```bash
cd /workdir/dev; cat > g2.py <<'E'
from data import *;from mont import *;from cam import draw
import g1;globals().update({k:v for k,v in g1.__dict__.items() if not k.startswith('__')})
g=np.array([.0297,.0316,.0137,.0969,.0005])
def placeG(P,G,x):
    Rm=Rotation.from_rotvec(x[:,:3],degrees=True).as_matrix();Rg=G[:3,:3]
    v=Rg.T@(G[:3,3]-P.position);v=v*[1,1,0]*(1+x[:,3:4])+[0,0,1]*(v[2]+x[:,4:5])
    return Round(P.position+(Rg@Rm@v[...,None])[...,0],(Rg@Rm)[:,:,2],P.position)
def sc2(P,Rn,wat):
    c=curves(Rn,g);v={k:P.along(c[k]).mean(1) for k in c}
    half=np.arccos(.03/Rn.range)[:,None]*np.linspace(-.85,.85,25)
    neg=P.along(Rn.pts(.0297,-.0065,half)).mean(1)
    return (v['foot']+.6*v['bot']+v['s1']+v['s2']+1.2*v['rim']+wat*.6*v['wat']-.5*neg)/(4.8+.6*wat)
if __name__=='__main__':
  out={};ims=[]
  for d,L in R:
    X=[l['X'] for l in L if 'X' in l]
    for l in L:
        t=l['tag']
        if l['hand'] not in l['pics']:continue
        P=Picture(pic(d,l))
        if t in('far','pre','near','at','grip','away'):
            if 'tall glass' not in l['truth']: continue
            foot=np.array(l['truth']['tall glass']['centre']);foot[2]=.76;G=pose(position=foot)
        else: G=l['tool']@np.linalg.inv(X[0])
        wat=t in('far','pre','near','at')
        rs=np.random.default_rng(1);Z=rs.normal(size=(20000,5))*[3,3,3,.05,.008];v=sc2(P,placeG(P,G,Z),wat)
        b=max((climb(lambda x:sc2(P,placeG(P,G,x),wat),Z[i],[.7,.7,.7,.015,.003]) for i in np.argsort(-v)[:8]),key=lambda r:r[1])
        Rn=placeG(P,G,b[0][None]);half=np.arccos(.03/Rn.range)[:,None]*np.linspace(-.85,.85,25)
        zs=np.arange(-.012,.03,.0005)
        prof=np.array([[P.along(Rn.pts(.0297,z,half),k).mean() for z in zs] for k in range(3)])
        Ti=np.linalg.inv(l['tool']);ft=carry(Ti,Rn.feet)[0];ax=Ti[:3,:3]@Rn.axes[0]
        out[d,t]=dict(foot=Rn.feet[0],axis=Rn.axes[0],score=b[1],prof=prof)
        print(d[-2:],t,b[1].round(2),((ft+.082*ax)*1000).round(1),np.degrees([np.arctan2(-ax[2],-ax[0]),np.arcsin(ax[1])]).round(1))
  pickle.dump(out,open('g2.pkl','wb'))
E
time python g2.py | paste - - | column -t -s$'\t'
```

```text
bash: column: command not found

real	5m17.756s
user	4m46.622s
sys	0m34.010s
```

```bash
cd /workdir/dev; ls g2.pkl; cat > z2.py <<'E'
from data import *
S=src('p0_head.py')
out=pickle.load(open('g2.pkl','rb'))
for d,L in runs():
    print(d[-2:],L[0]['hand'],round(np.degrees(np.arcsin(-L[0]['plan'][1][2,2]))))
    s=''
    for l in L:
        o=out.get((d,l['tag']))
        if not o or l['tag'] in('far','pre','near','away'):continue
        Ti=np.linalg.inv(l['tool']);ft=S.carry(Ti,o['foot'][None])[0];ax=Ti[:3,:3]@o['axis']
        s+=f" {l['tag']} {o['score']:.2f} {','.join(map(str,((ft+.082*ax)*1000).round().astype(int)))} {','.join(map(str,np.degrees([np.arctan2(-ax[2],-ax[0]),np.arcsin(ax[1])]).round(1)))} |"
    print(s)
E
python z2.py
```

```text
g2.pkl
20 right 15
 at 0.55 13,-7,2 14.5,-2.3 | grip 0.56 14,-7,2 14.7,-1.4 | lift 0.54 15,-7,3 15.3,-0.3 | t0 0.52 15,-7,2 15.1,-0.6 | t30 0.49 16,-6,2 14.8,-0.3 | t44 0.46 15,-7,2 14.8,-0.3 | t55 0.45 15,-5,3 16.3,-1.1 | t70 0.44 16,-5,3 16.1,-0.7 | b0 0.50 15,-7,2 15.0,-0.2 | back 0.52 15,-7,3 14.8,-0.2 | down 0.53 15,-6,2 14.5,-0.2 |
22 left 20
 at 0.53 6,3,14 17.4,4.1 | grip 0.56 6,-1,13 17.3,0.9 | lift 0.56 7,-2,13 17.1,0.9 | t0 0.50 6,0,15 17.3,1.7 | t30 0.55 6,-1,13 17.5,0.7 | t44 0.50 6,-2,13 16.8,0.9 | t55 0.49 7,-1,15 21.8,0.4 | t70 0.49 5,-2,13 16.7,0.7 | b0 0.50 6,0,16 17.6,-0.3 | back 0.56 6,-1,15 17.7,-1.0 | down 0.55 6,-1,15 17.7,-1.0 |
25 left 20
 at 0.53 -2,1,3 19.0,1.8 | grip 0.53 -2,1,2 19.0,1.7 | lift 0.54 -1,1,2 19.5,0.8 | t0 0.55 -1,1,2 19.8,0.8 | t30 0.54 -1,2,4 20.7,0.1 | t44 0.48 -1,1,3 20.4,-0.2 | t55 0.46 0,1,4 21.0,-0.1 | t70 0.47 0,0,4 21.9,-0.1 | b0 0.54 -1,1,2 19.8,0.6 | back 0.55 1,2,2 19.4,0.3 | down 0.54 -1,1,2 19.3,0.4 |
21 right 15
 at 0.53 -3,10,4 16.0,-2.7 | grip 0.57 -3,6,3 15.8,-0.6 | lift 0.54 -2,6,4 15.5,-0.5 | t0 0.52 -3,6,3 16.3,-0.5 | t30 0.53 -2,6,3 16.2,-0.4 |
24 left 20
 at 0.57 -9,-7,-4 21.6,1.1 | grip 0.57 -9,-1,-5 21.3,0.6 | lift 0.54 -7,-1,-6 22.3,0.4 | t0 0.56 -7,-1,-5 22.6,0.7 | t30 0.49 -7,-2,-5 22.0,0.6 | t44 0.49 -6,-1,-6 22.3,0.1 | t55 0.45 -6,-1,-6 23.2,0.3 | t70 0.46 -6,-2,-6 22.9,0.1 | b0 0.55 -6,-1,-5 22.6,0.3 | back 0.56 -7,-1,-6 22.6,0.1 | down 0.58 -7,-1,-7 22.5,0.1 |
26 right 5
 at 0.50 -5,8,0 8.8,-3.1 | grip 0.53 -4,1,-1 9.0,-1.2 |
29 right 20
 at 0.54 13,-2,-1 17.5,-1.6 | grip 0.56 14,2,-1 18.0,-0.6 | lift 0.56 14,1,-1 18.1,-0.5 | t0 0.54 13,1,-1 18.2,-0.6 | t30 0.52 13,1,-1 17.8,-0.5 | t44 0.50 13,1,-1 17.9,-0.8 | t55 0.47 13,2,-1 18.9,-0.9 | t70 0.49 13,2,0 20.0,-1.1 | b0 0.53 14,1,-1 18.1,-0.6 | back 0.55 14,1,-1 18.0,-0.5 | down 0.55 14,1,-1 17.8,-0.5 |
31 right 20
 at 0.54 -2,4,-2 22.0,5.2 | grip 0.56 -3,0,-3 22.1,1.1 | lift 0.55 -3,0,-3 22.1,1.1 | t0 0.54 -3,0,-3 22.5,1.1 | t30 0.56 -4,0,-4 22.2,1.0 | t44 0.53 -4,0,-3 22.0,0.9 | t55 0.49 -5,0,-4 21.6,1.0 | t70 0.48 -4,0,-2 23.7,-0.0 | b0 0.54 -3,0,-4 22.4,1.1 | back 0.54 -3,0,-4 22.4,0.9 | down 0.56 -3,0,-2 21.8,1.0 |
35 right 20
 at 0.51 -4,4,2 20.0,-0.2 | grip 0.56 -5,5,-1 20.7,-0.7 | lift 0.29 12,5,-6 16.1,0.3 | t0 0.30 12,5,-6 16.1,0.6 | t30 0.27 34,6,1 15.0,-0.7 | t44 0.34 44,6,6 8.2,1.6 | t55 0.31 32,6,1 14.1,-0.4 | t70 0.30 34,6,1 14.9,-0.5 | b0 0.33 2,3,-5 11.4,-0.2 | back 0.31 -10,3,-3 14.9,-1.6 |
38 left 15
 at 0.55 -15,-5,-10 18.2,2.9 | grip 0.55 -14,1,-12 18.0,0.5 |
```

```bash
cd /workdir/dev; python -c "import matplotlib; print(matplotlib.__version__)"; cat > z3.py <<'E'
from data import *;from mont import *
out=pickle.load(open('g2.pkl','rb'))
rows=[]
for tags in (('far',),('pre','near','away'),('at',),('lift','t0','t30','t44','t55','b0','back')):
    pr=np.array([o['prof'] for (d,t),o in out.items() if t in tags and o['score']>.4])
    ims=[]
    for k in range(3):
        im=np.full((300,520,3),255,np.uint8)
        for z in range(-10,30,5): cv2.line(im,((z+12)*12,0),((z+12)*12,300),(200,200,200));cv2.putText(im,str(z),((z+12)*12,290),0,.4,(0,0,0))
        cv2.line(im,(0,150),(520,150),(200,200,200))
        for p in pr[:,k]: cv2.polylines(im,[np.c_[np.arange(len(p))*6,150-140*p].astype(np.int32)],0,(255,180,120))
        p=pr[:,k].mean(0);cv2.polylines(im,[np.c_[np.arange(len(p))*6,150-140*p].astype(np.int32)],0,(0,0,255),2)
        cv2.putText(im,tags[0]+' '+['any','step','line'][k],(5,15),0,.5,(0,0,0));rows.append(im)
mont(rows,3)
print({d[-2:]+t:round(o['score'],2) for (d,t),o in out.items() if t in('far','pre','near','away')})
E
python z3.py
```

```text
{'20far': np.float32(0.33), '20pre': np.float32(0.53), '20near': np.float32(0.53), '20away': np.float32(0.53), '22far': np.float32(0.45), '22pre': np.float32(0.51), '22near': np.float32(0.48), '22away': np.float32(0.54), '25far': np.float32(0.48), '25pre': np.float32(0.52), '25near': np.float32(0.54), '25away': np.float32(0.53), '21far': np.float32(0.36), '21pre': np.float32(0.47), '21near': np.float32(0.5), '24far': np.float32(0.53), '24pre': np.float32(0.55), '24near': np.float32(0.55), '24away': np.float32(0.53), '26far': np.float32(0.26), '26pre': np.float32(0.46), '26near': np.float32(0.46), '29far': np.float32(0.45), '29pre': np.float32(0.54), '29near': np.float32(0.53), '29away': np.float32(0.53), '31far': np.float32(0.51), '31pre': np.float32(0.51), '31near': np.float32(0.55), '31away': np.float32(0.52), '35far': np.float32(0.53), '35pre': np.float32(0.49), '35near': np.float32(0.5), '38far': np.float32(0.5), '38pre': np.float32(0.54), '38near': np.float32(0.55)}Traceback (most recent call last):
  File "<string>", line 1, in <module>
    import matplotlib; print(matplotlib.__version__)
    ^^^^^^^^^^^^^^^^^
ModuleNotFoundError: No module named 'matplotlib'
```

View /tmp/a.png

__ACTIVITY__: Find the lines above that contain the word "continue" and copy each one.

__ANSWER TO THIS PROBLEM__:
        if l['hand'] not in l['pics']:continue
            if 'tall glass' not in l['truth']: continue
        if not o or l['tag'] in('far','pre','near','away'):continue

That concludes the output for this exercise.